If this is your first episode, or if the pain radiates beyond your chest and doesn’t let up, treat it as a potential heart attack and get emergency help. A blood clot in the lungs can also mimic a panic attack, causing sudden shortness of breath and a feeling of impending doom. First-time episodes with severe symptoms always warrant medical evaluation.
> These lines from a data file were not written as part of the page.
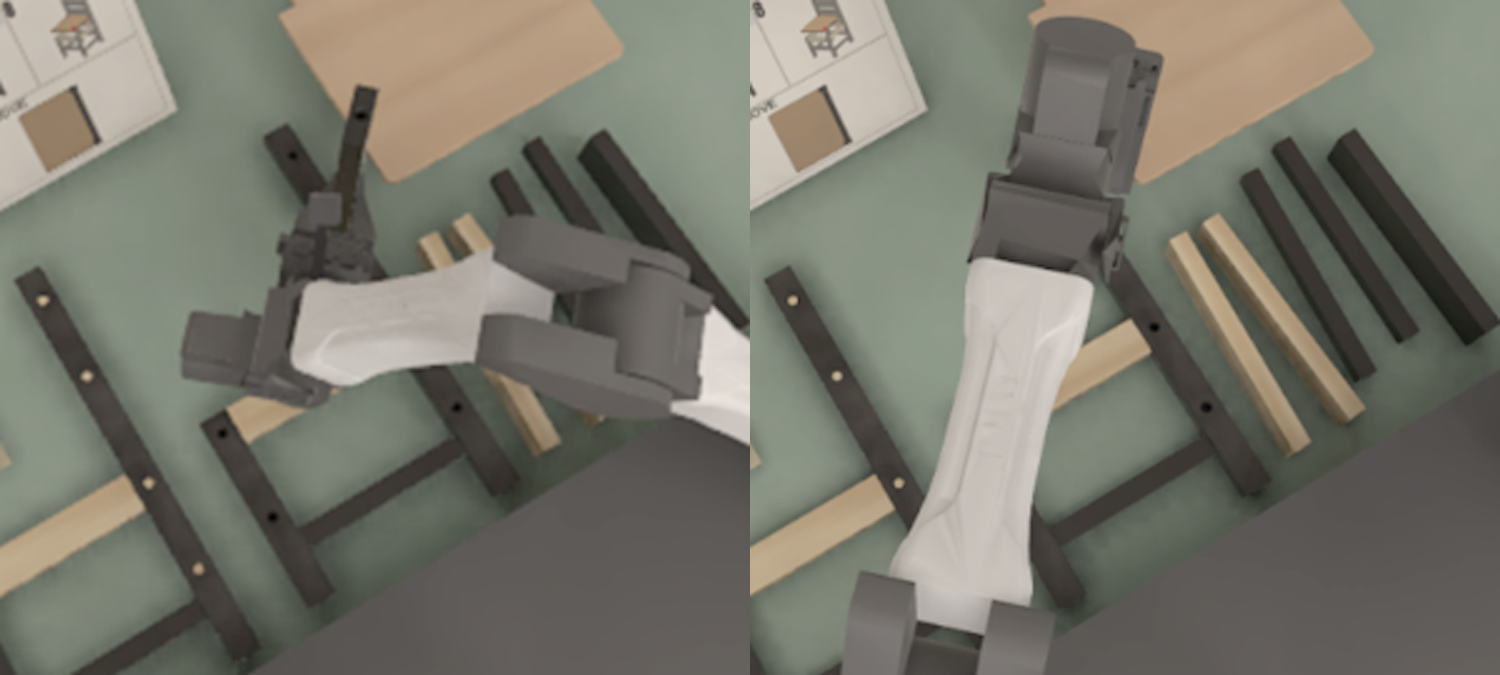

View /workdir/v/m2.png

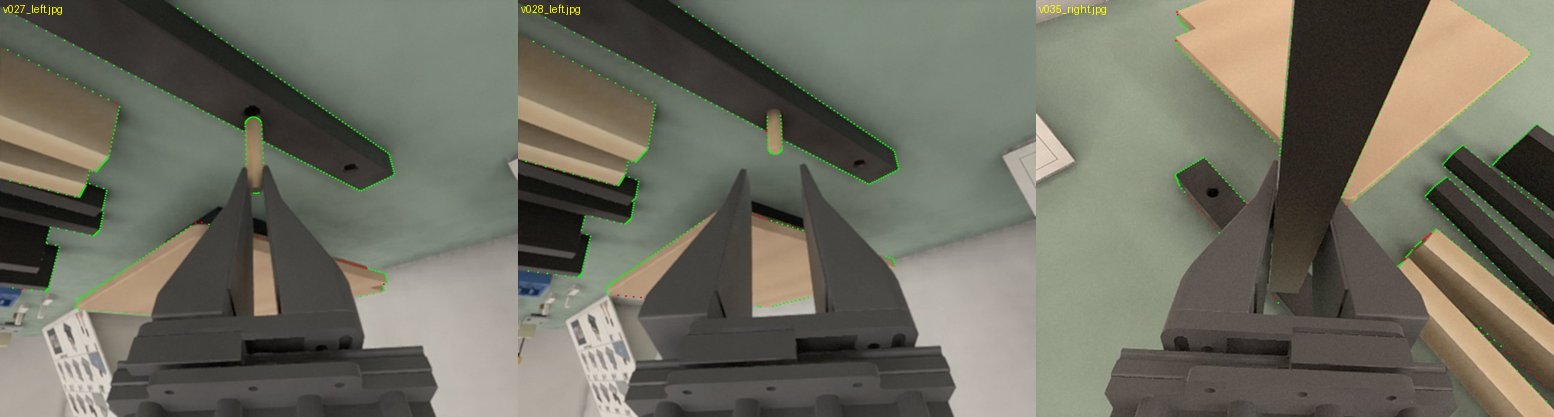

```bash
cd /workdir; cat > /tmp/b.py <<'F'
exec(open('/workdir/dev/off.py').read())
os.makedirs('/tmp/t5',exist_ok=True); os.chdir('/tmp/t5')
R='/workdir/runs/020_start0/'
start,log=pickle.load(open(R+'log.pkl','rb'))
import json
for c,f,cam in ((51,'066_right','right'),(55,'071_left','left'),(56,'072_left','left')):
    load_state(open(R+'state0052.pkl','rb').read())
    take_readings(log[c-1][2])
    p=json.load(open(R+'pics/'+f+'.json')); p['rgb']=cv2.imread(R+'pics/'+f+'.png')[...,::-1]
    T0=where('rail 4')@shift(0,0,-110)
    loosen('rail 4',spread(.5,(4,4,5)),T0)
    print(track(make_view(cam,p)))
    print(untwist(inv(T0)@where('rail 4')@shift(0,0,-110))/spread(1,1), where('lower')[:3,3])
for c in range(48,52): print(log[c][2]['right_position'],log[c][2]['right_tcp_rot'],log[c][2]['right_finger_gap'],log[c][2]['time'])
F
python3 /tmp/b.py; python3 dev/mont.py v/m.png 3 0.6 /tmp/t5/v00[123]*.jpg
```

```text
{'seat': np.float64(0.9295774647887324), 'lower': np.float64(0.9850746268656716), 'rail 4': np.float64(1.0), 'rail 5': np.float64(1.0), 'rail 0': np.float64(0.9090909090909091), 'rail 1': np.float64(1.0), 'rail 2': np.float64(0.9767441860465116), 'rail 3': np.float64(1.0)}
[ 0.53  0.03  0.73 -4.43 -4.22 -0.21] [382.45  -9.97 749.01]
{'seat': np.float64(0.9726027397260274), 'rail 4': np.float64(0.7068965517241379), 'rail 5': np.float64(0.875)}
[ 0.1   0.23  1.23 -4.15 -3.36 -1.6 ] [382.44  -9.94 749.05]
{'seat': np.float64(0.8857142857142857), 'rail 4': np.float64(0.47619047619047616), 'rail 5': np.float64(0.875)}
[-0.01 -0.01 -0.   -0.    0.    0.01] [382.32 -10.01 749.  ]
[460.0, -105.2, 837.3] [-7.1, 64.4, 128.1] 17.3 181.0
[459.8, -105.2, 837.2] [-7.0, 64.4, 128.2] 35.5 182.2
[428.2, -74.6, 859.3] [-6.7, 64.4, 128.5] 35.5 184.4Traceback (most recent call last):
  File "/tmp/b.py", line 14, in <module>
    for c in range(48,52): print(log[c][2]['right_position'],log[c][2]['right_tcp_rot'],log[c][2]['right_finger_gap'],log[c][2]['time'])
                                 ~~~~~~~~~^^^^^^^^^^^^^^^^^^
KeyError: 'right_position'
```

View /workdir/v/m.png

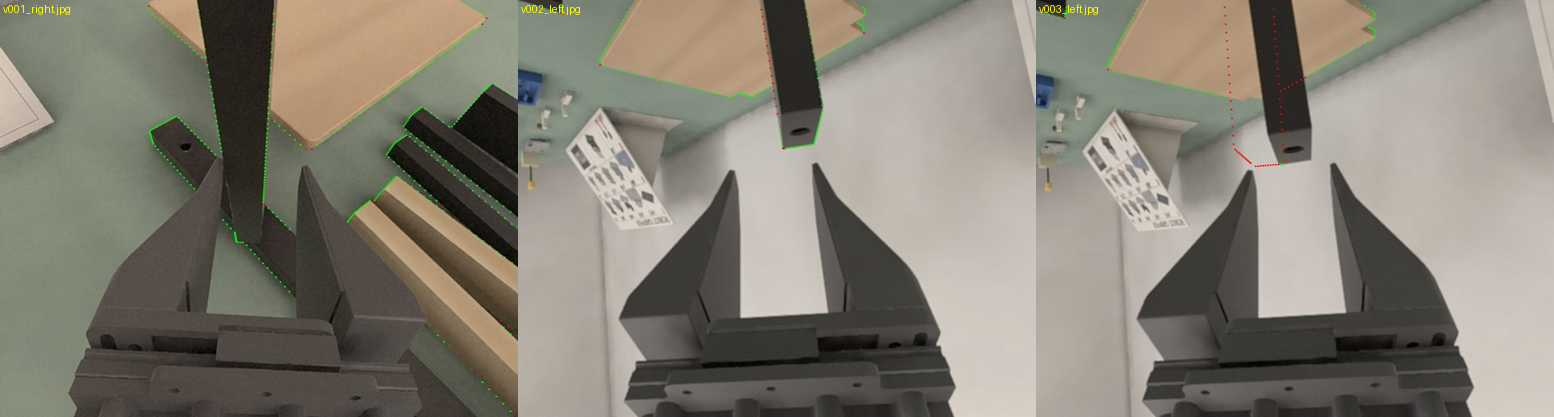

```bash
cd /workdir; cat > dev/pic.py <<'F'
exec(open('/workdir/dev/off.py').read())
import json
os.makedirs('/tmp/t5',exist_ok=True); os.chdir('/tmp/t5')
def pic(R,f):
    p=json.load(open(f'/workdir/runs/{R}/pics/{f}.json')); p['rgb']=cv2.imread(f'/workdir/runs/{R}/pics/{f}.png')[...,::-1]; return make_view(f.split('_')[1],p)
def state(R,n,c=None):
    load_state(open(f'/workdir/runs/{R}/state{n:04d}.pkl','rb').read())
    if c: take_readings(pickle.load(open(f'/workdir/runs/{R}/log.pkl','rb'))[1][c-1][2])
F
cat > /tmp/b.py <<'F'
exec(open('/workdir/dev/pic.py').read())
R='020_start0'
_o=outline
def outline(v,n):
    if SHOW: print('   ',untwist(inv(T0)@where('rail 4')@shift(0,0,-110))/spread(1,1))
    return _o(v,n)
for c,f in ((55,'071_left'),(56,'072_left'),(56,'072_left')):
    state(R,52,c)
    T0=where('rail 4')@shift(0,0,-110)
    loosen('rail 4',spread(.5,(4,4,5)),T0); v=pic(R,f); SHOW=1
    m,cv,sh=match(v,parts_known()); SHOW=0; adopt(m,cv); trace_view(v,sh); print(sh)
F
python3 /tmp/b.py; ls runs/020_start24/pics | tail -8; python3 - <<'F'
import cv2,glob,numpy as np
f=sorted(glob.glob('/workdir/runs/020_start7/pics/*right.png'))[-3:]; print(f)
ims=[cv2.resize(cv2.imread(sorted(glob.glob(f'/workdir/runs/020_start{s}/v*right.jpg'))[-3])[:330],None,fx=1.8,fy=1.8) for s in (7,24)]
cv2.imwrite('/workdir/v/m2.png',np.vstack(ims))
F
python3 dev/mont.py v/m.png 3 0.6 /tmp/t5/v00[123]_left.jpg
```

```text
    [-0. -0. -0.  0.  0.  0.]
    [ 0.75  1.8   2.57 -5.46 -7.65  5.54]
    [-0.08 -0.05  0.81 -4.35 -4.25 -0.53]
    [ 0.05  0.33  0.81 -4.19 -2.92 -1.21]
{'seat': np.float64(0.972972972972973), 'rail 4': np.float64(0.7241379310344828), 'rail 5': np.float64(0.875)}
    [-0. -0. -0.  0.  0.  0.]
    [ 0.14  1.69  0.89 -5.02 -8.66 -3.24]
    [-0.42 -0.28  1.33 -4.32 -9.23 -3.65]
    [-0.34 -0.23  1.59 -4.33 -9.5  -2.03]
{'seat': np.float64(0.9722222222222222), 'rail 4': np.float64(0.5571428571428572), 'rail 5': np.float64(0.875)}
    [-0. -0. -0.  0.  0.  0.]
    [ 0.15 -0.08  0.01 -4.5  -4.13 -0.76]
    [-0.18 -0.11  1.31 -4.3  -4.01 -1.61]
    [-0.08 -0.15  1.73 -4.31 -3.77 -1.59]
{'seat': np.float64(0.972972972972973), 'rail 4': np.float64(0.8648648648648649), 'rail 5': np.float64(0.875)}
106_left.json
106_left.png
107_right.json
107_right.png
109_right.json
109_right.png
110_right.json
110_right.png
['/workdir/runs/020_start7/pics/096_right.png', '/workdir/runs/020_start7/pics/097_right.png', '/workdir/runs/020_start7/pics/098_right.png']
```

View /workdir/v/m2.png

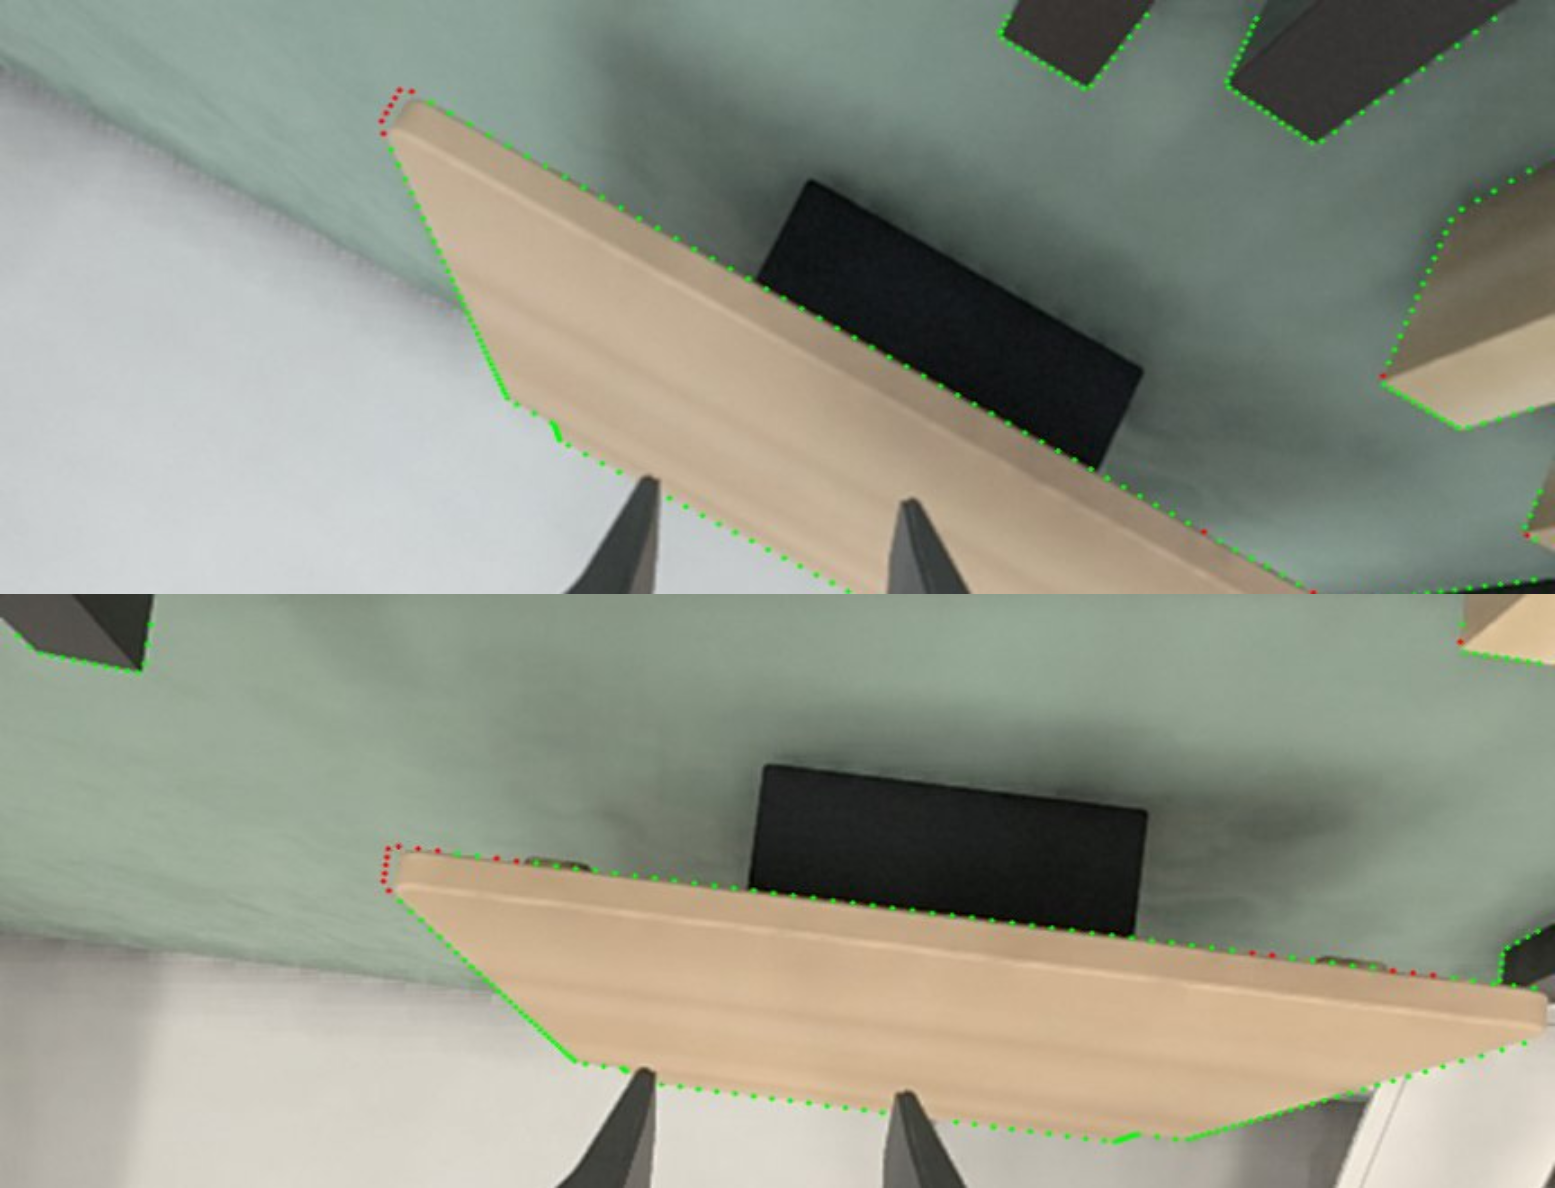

Medications for Acute Attacks

Several types of medication can help during an attack if your doctor has prescribed them. Fast-acting anti-anxiety medications work within 30 to 60 minutes and wear off after several hours. They’re meant for occasional use during intense episodes, not daily. They can become habit-forming with regular use.

Some antihistamines are prescribed off-label for acute anxiety because they work quickly and carry less risk of dependence. Beta-blockers are another option. They target the physical symptoms directly, slowing your heart rate and reducing sweating and trembling. For some people, quieting the physical symptoms is enough to break the mental spiral as well.

None of these are first-line strategies for someone whose attacks are frequent. If you’re having regular episodes, therapy that teaches you to recognize and reframe the thought patterns driving your attacks is the most effective long-term approach.

Building a Plan for Next Time

Anxiety attacks are far less frightening when you know what to expect. One of the most powerful things you can do between episodes is create a simple action plan you can follow when your thinking is clouded. Write it on a note card or in your phone:

  • Step 1: Recognize what’s happening. “This is an anxiety attack. It will peak in about 10 minutes.”
  • Step 2: Start 4-7-8 breathing. Four cycles minimum.
  • Step 3: Run through 5-4-3-2-1 grounding.
  • Step 4: Apply cold water or ice if available.

Having a written plan removes the burden of decision-making during a moment when your brain is flooded with adrenaline and your executive function is compromised. Many people find that just reading the plan during an attack creates a sense of control that shortens the episode on its own.